Veinte años después (54 page)

—Vamos, caballero —dijo Comminges—, es menester obedecer al rey.

—Señor mío —respondió Broussel—, mi estado de salud es malo y no puedo darme preso ahora; pido que se me conceda tiempo.

—No es posible —replicó Comminges—; la orden es terminante y deje ejecutarse sin dilación.

—¡Imposible! —exclamó Louvieres—. Id con cuidado, caballero, si no queréis exasperarme.

—¡Imposible! —repitió una voz chillona en el fondo de la habitación.

Comminges volvió la cabeza y vio a la señora Nanette con su escoba en la mano y los ojos animados por todo el fuego de la cólera.

—Buena Nanette —dijo Broussel—, estaos quieta, os lo ruego.

—¿Yo estarme quieta cuando prenden a mi amo, el apoyo, el libertador, el padre del pueblo? ¡Ya, ya! Poco me conocéis… ¿Queréis marcharos? —añadió dirigiéndose a Comminges.

Éste sonrióse y dijo a Broussel:

—Haced que calle esa mujer y seguidme.

—¡Yo callar! —exclamó Nanette—. ¡Por supuesto! No seréis vos quien lo logre, avechucho.

Y precipitándose al salón lo abrió y gritó con acento tan penetrante que pudo oírse hasta en el atrio de Nuestra Señora.

—¡Auxilio! ¡Que prenden a mi amo! ¡Que prenden al consejero Broussel! ¡Socorro!

—Caballero —dijo Comminges—, decidíos inmediatamente. ¿Obedecéis o pretendéis rebelaros contra el rey?

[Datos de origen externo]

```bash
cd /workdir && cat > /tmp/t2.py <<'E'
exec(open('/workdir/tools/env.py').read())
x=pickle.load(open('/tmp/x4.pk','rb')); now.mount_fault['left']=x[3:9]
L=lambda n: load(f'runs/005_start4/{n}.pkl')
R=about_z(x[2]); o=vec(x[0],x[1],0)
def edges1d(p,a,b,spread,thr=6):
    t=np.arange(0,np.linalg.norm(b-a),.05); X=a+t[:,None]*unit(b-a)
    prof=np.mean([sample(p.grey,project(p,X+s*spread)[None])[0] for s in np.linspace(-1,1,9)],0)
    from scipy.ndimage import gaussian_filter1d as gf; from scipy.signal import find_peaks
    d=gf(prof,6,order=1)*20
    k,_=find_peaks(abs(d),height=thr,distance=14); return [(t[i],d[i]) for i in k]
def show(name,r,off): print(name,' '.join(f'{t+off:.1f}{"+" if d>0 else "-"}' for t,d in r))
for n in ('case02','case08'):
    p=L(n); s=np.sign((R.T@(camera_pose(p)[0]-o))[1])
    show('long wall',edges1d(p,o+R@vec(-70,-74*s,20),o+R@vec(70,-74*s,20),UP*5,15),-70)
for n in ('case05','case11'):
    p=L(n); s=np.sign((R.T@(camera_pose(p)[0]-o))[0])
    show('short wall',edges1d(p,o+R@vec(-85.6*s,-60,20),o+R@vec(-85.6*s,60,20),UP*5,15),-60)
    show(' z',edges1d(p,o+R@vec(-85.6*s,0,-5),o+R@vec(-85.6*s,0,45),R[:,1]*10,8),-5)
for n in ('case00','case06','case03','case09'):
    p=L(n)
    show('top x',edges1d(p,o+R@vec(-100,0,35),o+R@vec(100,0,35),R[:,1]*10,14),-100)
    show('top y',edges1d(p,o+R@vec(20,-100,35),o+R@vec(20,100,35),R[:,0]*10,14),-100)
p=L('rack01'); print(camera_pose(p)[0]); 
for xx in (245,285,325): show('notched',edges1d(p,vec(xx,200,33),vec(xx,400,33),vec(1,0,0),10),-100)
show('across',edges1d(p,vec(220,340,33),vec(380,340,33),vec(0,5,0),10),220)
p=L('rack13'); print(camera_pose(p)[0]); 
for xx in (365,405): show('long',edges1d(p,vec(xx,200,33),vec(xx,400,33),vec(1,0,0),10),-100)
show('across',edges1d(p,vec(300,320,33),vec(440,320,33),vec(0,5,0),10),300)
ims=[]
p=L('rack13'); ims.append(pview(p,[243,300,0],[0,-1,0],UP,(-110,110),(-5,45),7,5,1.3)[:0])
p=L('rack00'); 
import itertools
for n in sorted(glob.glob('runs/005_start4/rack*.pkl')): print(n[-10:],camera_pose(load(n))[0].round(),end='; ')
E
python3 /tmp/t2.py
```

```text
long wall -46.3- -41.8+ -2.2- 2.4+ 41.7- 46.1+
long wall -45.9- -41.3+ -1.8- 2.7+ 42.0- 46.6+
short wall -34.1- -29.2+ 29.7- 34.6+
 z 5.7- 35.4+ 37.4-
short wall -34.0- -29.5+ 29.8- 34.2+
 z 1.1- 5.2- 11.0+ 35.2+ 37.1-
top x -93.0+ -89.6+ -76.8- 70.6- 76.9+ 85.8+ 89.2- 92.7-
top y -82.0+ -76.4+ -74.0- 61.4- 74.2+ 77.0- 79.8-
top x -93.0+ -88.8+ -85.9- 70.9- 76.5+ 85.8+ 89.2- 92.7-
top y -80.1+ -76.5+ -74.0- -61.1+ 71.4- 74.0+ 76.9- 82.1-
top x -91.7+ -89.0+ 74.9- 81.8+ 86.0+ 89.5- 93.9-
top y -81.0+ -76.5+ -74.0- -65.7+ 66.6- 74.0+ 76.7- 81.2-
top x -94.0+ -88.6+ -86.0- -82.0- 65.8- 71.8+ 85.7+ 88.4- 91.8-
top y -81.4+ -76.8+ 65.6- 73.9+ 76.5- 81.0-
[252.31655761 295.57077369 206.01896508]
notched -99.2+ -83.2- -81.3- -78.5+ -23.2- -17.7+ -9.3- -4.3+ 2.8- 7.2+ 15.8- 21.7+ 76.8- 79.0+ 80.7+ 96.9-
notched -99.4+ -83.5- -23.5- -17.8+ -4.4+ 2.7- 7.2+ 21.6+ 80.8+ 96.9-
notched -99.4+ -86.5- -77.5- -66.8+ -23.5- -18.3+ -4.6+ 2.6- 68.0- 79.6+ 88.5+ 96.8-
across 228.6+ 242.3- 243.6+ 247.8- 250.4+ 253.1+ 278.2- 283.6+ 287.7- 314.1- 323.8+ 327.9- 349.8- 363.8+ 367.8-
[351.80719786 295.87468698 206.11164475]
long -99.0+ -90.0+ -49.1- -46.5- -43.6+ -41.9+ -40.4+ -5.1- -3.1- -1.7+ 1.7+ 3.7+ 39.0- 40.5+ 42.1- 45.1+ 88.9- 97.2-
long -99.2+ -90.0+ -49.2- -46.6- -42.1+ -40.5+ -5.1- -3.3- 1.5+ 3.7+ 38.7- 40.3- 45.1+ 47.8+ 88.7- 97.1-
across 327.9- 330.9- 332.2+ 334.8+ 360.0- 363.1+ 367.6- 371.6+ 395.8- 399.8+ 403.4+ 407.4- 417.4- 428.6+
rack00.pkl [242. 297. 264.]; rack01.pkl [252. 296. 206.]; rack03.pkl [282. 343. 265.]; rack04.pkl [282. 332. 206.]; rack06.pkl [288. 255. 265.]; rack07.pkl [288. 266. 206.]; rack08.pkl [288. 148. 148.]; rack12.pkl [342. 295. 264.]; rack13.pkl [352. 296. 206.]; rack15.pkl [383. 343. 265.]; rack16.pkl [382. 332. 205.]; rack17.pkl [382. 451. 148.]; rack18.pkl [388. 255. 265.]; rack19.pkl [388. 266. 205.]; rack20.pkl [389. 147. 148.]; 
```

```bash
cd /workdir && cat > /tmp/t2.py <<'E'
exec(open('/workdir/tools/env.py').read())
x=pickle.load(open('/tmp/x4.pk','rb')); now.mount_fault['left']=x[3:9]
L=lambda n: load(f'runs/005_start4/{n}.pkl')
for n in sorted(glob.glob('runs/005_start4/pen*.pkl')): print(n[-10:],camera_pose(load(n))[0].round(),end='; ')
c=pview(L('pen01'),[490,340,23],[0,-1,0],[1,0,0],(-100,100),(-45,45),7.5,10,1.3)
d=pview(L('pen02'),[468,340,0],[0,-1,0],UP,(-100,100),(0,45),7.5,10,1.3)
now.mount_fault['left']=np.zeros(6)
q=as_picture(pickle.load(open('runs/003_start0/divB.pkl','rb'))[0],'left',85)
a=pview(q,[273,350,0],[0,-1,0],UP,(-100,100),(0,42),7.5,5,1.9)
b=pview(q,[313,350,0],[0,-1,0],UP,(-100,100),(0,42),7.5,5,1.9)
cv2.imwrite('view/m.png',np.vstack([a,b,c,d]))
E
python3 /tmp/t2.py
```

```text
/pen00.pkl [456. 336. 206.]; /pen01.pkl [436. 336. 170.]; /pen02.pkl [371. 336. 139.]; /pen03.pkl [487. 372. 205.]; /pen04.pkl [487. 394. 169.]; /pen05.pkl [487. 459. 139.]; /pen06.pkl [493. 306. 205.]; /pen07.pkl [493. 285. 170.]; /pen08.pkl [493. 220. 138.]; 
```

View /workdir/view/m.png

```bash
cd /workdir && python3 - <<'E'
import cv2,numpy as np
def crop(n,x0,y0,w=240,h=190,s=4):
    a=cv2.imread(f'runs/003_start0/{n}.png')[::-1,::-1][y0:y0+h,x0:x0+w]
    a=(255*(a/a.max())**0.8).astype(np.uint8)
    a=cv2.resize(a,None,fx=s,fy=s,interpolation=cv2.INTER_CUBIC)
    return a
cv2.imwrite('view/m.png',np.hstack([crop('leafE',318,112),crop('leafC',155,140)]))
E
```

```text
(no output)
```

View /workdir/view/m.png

—¡Obedezco! —exclamó Broussel, procurando desembarazarse de sus hijas y contener con la mirada a su hijo, que se contenía a duras penas.

—En ese caso imponed silencio a esa vieja.

—¿Vieja, eh? —dijo Nanette.

Y empezó a gritar con más fuerza, agarrándose a los barrotes del balcón.

—¡Socorro a maese Broussel, que le vienen a prender porque ha defendido al pueblo! ¡Socorro!

Comminges sujetó a la criada por la cintura y trató de arrancarla del balcón, pero en el mismo instante, otra voz que salía del entresuelo aulló en falsete:

—¡Asesinos! ¡Fuego, asesinos! ¡Que asesinan al señor de Broussel, que degüellan al señor de Broussel!

Era la voz de Friquet. Viéndose reforzada la señora Nanette, continuó gritando con más fuerza que antes.

Ya se asomaban algunos curiosos a los balcones; el pueblo, reunido en el extremo de la calle, iba acudiendo primero poco a poco, luego en grupos, y por fin en tropel; oíanse gritos, veíase un coche, pero nada se comprendía. Friquet saltó desde la ventana del entresuelo a la cubierta del coche y gritó:

—¡Quieren prender al señor de Broussel! Dentro del coche hay dos guardias: el oficial se halla arriba.

Levantáronse algunos murmullos entre la turba que se acercó a los caballos; los dos guardias que se habían quedado fuera, subieron a socorrer a Comminges, y los de dentro del carruaje abrieron las portezuelas y cruzaron las picas.

—¿Lo veis? —gritó Friquet—. ¿Lo veis? Ahí están.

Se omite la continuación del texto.